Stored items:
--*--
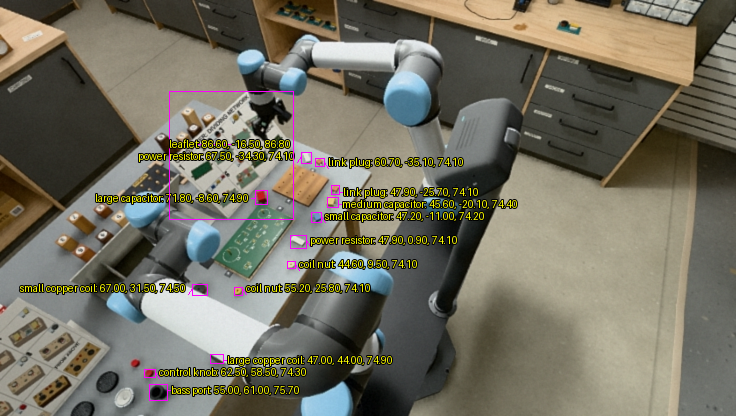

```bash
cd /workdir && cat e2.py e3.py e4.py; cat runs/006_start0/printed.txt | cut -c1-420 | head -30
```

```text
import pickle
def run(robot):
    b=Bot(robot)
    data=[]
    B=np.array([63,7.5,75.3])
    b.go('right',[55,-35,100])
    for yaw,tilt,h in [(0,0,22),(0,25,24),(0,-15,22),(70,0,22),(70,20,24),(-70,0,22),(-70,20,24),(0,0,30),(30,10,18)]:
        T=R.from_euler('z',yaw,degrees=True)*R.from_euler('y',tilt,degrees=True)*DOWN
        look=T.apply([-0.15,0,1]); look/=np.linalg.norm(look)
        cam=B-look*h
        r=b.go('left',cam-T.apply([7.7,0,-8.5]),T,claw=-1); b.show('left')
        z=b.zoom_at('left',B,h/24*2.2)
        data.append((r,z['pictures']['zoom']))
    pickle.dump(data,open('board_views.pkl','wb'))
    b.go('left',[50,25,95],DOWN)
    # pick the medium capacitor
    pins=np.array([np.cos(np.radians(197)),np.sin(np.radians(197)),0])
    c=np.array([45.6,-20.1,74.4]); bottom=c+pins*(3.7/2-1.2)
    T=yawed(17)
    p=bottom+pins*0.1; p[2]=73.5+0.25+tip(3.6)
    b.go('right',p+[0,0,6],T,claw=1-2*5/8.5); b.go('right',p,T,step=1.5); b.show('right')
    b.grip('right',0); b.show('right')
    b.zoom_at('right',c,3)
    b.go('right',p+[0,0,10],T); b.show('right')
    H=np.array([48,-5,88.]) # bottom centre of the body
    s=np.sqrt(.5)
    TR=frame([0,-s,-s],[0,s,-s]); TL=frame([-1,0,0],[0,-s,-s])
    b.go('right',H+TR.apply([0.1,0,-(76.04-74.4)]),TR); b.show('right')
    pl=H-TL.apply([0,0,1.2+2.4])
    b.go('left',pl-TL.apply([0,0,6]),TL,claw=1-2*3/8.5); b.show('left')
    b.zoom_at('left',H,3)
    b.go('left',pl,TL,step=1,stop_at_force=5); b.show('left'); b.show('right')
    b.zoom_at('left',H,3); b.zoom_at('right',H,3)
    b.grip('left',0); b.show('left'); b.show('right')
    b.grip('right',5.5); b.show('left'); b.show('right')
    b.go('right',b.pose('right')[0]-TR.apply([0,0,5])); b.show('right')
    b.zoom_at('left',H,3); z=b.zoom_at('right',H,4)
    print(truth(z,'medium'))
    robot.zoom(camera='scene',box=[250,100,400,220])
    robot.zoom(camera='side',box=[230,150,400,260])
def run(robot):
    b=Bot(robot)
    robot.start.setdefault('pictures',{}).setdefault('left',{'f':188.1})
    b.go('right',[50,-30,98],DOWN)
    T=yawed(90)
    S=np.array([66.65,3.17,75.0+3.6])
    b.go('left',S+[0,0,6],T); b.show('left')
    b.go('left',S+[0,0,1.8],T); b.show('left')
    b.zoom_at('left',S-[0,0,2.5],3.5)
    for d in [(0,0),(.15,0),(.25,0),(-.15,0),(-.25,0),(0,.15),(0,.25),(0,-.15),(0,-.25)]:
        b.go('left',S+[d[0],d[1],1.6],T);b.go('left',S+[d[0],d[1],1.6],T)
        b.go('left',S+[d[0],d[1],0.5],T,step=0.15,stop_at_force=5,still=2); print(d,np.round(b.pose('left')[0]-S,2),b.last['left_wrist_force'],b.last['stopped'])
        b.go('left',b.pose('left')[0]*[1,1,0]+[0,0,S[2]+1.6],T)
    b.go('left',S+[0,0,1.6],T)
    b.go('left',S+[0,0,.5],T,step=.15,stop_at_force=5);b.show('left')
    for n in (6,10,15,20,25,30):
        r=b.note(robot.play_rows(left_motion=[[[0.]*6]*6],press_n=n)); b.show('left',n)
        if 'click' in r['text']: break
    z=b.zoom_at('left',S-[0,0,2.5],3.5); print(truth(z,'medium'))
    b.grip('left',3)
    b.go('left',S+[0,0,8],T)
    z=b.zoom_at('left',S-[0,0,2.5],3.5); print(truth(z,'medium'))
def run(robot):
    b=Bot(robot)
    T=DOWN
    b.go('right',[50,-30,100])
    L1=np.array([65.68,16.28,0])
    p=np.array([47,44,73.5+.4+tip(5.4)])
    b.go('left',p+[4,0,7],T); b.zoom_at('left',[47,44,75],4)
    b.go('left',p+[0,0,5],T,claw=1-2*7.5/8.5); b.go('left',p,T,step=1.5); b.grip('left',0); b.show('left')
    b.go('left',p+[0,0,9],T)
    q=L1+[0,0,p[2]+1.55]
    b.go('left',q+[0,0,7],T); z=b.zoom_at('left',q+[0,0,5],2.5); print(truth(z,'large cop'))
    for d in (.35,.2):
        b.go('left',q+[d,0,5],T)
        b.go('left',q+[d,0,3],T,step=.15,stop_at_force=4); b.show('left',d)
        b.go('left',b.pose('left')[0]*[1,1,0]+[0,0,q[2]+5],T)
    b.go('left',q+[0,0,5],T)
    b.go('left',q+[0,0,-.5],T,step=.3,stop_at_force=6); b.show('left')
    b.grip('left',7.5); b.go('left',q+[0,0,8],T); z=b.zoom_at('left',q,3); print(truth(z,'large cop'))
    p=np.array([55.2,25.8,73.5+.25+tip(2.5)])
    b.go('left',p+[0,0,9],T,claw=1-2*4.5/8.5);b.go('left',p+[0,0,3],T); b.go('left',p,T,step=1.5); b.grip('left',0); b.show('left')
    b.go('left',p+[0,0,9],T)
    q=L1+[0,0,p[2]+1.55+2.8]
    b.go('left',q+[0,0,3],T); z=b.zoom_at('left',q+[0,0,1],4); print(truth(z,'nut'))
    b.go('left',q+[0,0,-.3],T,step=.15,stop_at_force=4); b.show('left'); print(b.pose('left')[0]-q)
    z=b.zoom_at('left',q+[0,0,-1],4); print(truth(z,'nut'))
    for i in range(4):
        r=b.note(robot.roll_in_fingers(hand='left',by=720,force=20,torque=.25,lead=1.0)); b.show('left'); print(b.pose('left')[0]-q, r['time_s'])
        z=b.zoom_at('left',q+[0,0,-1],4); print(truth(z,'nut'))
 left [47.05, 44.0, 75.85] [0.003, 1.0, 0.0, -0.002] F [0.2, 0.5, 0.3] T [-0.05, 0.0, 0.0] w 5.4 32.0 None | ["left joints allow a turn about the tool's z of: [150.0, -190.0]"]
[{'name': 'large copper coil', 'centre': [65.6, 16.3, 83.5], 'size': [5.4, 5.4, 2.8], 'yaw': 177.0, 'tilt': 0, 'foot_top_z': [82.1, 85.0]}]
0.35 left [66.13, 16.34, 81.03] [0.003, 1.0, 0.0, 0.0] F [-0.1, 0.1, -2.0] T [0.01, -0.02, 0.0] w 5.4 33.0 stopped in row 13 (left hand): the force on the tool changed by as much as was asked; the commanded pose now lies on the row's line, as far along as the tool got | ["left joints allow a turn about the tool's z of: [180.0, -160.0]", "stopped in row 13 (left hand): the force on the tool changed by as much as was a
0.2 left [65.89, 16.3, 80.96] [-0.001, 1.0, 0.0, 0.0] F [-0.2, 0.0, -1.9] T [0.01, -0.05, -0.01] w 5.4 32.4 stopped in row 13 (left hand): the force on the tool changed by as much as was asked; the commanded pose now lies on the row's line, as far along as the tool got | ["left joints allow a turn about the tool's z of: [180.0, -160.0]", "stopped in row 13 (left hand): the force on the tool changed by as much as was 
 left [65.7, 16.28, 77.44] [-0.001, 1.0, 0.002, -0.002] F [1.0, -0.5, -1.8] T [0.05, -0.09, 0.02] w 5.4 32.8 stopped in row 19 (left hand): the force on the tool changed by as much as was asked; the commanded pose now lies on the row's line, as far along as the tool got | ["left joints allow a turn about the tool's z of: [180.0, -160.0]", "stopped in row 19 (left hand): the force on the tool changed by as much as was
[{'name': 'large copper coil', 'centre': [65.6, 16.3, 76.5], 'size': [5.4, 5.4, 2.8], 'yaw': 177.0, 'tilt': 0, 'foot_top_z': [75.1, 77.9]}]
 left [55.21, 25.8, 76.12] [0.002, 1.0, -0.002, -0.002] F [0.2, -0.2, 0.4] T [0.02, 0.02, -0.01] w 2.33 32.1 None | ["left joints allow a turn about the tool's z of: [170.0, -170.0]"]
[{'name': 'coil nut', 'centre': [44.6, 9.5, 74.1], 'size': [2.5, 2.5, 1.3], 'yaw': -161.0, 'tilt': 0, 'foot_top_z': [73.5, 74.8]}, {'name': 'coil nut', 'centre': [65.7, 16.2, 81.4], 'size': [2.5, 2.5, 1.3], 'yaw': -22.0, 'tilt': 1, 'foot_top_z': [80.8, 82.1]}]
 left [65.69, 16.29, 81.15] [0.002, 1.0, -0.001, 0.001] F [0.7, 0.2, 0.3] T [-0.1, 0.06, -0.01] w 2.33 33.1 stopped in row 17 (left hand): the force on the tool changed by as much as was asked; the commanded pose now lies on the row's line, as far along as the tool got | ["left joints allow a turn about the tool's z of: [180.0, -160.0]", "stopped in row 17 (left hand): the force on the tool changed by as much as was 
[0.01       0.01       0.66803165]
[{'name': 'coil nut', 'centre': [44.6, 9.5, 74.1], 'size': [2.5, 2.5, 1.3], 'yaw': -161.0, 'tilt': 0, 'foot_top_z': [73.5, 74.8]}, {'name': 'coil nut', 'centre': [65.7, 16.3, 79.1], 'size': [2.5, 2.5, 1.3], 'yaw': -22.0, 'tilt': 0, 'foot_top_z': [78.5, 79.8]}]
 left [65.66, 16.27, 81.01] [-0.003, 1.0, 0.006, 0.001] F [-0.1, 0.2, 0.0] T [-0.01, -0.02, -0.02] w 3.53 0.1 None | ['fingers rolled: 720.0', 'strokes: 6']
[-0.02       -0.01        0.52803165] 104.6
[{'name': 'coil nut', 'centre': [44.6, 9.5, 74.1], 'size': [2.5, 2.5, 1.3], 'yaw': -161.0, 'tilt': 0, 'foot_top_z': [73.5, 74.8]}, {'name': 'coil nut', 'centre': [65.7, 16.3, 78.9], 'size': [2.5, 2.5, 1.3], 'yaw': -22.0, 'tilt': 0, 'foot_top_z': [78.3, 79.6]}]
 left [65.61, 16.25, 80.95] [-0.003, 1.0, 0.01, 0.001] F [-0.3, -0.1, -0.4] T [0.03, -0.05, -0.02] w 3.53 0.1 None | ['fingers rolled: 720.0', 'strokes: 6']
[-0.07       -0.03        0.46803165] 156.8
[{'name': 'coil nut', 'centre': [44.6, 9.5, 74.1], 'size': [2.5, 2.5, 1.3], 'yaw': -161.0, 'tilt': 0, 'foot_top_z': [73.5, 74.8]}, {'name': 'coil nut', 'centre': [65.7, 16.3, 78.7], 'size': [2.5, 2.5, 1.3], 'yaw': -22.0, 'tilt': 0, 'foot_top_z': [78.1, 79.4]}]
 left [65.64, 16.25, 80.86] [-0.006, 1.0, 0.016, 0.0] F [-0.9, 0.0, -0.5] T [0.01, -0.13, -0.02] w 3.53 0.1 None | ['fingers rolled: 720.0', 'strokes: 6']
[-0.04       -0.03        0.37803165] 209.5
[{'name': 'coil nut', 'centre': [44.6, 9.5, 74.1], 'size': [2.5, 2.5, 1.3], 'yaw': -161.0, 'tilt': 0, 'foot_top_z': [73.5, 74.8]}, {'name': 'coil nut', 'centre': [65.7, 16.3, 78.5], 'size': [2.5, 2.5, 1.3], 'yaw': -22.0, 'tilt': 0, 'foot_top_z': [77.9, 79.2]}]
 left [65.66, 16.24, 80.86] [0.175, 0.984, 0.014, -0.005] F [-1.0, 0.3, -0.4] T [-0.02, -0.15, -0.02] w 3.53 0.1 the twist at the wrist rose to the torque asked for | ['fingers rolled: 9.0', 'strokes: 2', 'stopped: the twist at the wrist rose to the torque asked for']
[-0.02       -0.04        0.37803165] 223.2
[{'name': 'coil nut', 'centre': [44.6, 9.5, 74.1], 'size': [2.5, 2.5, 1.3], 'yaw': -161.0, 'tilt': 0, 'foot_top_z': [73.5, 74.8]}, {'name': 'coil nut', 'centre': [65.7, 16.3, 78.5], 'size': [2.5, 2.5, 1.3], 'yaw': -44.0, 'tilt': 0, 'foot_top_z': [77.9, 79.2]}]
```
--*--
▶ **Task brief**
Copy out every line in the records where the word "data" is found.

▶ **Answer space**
    data=[]
        data.append((r,z['pictures']['zoom']))
    pickle.dump(data,open('board_views.pkl','wb'))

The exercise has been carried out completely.